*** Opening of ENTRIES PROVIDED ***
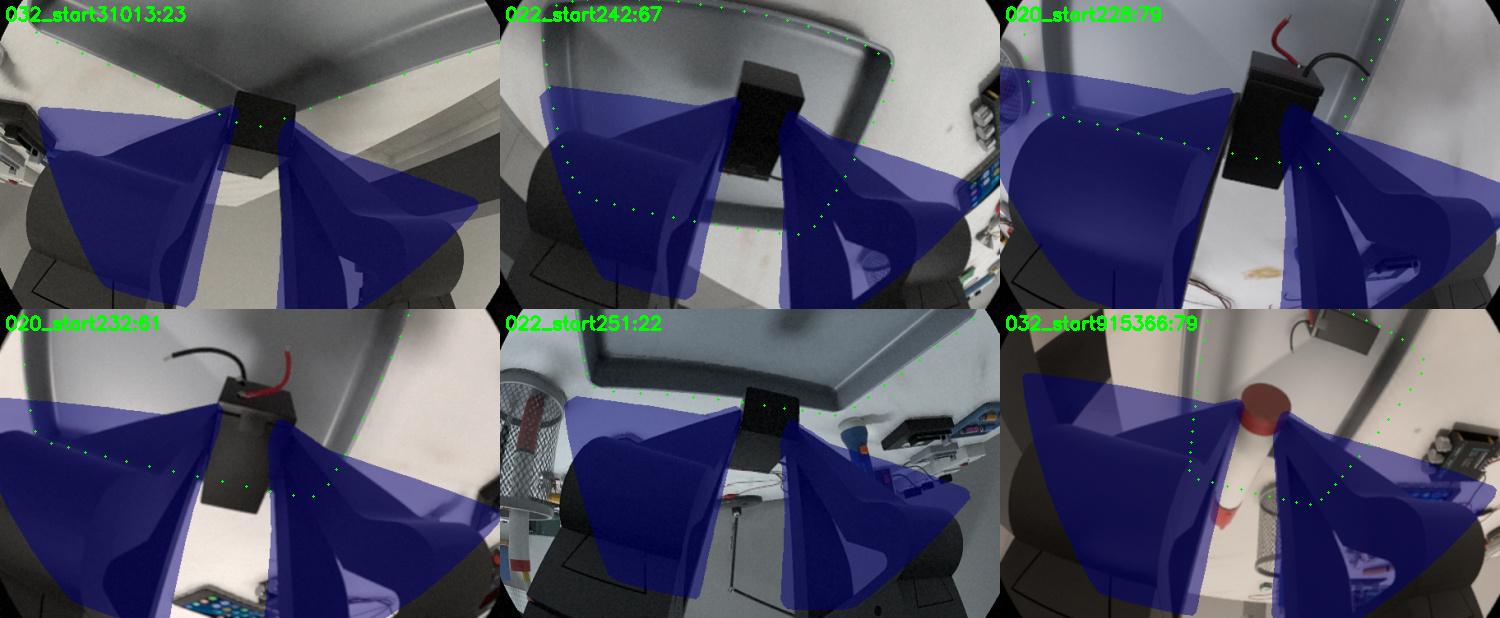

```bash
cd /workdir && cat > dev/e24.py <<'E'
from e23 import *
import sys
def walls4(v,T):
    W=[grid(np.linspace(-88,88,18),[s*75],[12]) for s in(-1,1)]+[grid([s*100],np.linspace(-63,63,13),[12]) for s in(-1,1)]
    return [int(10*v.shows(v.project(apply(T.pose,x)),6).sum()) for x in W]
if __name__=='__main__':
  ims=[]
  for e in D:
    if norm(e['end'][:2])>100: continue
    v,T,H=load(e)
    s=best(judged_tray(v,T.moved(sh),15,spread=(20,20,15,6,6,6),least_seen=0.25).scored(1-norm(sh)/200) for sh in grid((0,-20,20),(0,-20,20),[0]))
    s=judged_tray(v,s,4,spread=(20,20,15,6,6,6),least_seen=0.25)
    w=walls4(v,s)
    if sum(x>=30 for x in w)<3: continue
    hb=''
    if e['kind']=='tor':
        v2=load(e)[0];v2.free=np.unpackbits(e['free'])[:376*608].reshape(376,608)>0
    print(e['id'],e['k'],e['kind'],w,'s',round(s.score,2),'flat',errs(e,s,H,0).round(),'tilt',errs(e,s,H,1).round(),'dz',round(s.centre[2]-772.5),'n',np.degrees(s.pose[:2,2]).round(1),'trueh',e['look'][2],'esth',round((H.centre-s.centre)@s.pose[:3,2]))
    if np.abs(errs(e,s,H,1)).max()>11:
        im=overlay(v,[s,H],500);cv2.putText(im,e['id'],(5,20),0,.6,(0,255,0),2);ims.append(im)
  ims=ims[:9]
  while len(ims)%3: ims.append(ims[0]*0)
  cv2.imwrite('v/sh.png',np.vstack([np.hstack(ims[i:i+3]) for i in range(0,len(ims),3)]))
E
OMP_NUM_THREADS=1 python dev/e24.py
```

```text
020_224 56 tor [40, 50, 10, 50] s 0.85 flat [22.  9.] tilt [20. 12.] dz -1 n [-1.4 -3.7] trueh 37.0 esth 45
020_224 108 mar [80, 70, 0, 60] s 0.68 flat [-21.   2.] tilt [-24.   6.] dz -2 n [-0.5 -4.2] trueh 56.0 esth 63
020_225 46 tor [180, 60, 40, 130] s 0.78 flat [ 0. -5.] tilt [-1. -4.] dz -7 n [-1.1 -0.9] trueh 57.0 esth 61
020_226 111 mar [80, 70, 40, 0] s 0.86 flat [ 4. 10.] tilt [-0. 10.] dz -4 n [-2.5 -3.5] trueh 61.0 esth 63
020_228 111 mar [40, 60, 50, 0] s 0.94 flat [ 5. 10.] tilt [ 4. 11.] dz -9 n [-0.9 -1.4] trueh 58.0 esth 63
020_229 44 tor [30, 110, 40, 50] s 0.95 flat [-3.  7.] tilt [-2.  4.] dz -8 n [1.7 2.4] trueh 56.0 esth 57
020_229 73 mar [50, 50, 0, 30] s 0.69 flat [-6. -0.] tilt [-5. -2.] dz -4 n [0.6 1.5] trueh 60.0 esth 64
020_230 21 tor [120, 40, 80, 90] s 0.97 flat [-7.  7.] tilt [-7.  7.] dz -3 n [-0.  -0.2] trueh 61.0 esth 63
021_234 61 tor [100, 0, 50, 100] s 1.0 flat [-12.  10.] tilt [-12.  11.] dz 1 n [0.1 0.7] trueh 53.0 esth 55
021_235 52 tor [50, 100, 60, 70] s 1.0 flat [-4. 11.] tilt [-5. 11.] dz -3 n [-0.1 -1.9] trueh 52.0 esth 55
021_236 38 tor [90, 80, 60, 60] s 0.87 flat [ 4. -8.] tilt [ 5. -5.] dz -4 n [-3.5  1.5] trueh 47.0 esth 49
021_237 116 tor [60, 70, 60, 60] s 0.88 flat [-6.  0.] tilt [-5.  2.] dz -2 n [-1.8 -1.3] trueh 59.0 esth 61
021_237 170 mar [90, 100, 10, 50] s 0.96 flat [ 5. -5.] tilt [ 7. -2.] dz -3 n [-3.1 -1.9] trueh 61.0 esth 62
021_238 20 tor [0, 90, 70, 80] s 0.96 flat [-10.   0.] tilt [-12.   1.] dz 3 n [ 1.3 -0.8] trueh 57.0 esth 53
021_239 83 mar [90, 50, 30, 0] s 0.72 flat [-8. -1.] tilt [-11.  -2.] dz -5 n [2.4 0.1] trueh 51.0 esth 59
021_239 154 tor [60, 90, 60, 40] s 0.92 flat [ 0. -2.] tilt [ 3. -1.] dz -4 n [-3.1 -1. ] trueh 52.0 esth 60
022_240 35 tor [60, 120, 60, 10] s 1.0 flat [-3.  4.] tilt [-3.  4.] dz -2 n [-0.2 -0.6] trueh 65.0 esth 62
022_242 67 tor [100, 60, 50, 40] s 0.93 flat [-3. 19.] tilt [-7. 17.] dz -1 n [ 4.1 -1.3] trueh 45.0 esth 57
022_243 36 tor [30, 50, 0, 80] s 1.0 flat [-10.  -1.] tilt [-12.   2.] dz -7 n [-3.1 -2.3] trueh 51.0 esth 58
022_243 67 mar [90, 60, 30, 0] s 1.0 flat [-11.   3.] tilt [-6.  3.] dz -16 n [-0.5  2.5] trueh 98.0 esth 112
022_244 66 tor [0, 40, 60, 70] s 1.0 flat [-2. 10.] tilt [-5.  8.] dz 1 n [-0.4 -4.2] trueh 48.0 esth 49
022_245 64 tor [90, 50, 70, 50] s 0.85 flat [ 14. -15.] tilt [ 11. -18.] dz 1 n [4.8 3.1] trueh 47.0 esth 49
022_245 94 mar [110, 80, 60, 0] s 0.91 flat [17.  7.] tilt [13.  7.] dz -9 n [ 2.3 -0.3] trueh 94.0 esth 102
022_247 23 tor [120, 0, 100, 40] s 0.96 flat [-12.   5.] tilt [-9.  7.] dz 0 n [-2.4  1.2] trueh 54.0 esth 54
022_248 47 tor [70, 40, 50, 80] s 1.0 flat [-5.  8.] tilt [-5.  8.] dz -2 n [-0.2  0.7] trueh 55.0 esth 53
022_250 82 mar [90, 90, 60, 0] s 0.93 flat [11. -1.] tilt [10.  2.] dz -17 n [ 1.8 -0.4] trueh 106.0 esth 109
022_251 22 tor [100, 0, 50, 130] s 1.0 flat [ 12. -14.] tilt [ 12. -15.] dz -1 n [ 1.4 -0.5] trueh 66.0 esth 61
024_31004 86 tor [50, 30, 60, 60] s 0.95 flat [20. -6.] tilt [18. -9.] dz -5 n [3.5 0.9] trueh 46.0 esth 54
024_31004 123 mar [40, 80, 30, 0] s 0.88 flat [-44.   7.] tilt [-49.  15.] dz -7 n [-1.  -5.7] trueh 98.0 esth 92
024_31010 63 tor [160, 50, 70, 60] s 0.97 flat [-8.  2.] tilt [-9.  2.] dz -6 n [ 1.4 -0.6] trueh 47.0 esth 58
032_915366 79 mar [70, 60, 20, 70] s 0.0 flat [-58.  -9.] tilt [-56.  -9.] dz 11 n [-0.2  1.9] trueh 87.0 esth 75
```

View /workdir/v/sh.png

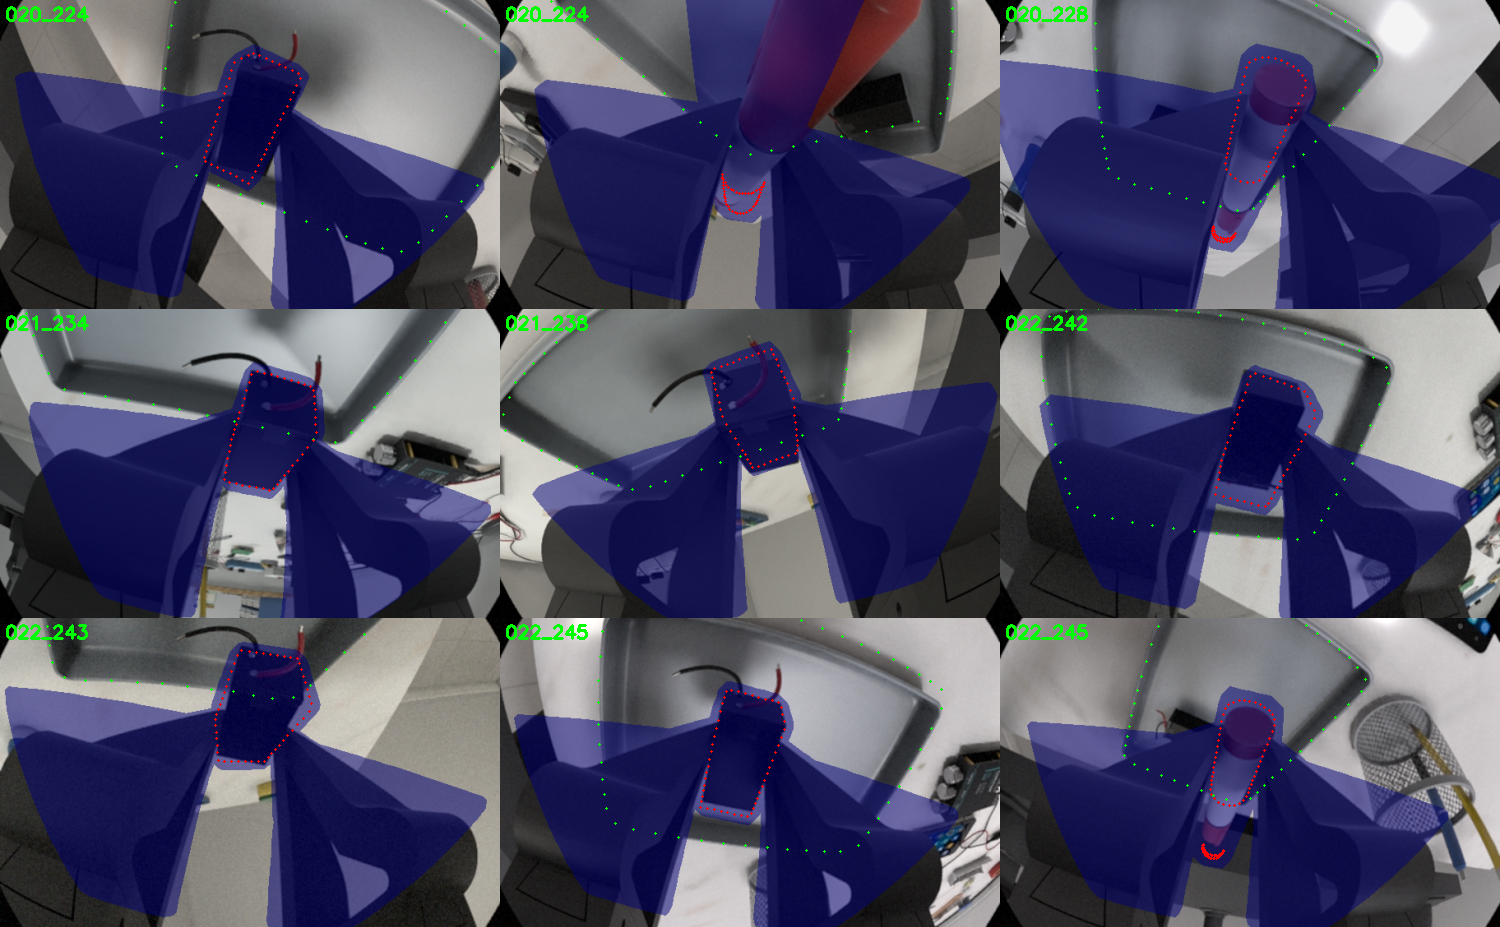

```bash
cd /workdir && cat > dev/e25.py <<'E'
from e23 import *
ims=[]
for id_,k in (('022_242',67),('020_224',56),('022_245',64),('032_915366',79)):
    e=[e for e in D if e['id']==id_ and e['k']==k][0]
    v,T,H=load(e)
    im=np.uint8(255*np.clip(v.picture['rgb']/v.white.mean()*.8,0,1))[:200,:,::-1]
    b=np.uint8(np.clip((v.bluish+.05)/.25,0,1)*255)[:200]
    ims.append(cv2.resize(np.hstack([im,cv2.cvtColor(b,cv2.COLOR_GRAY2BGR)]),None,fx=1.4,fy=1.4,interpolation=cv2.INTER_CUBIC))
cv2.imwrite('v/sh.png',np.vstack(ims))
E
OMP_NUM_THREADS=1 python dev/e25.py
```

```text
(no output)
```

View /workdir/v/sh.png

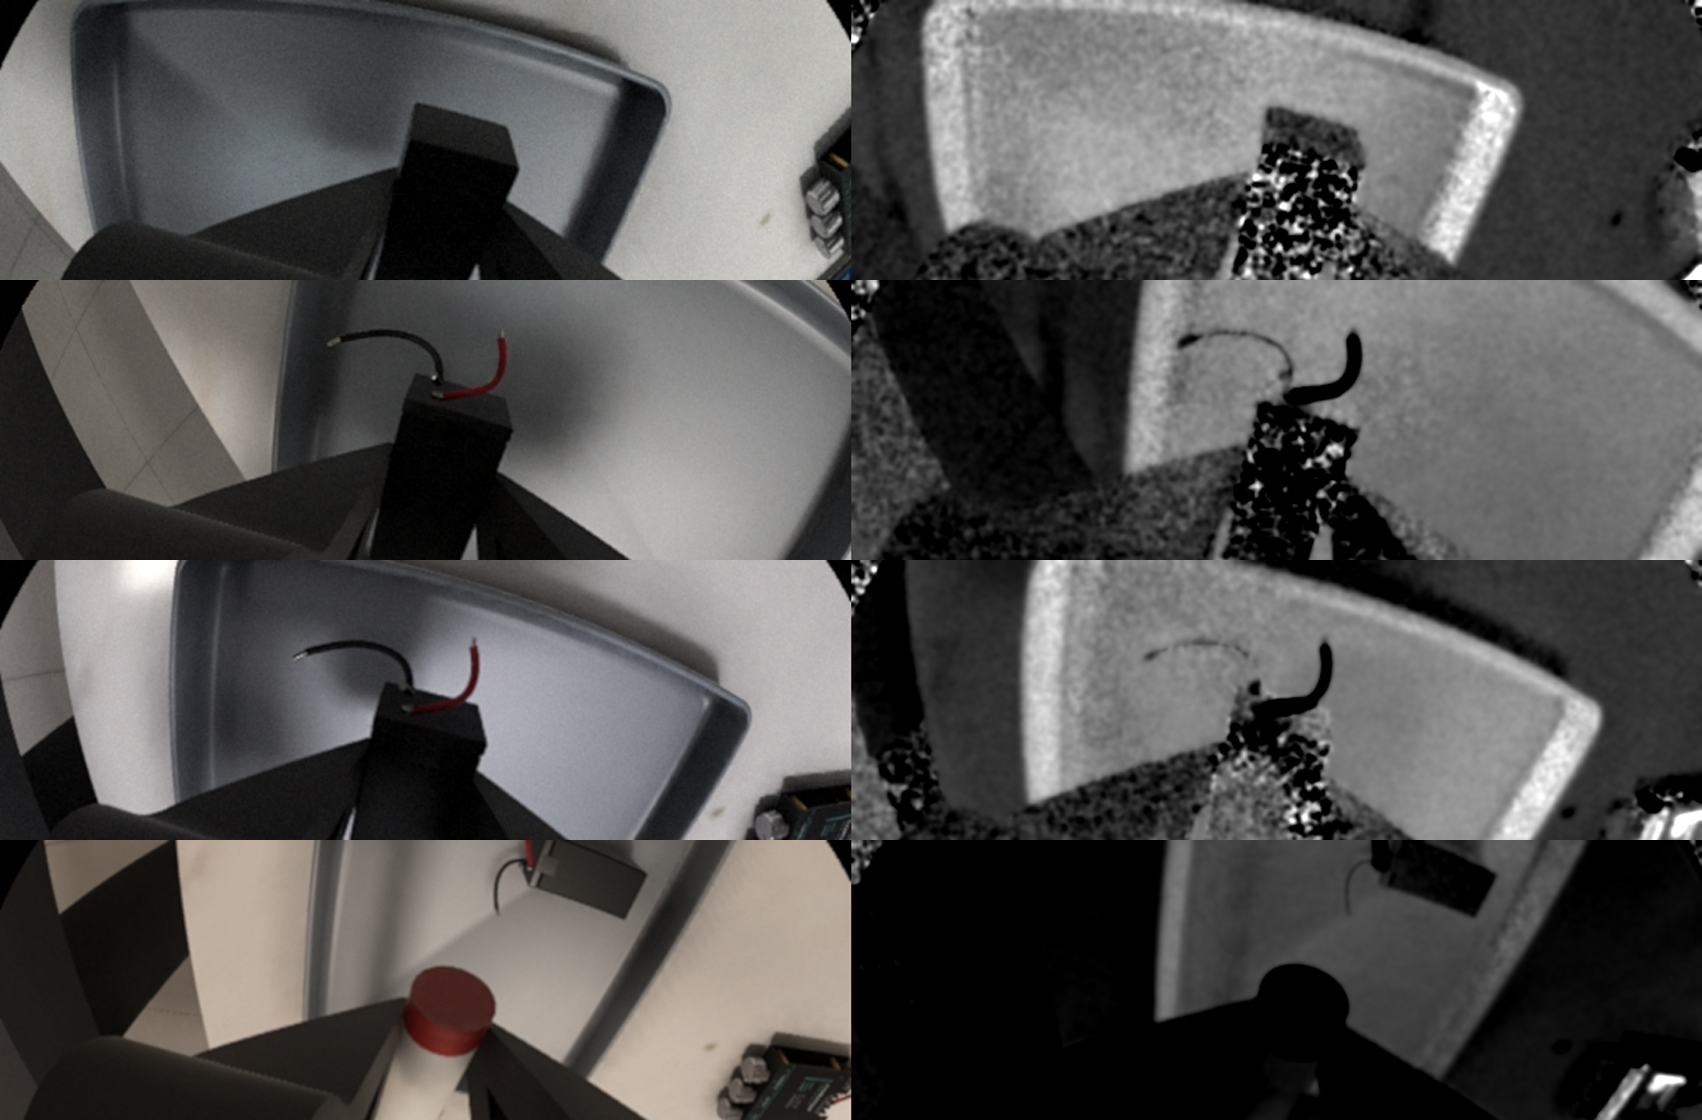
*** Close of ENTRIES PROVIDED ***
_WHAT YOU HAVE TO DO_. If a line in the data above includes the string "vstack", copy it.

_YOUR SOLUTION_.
  cv2.imwrite('v/sh.png',np.vstack([np.hstack(ims[i:i+3]) for i in range(0,len(ims),3)]))
cv2.imwrite('v/sh.png',np.vstack(ims))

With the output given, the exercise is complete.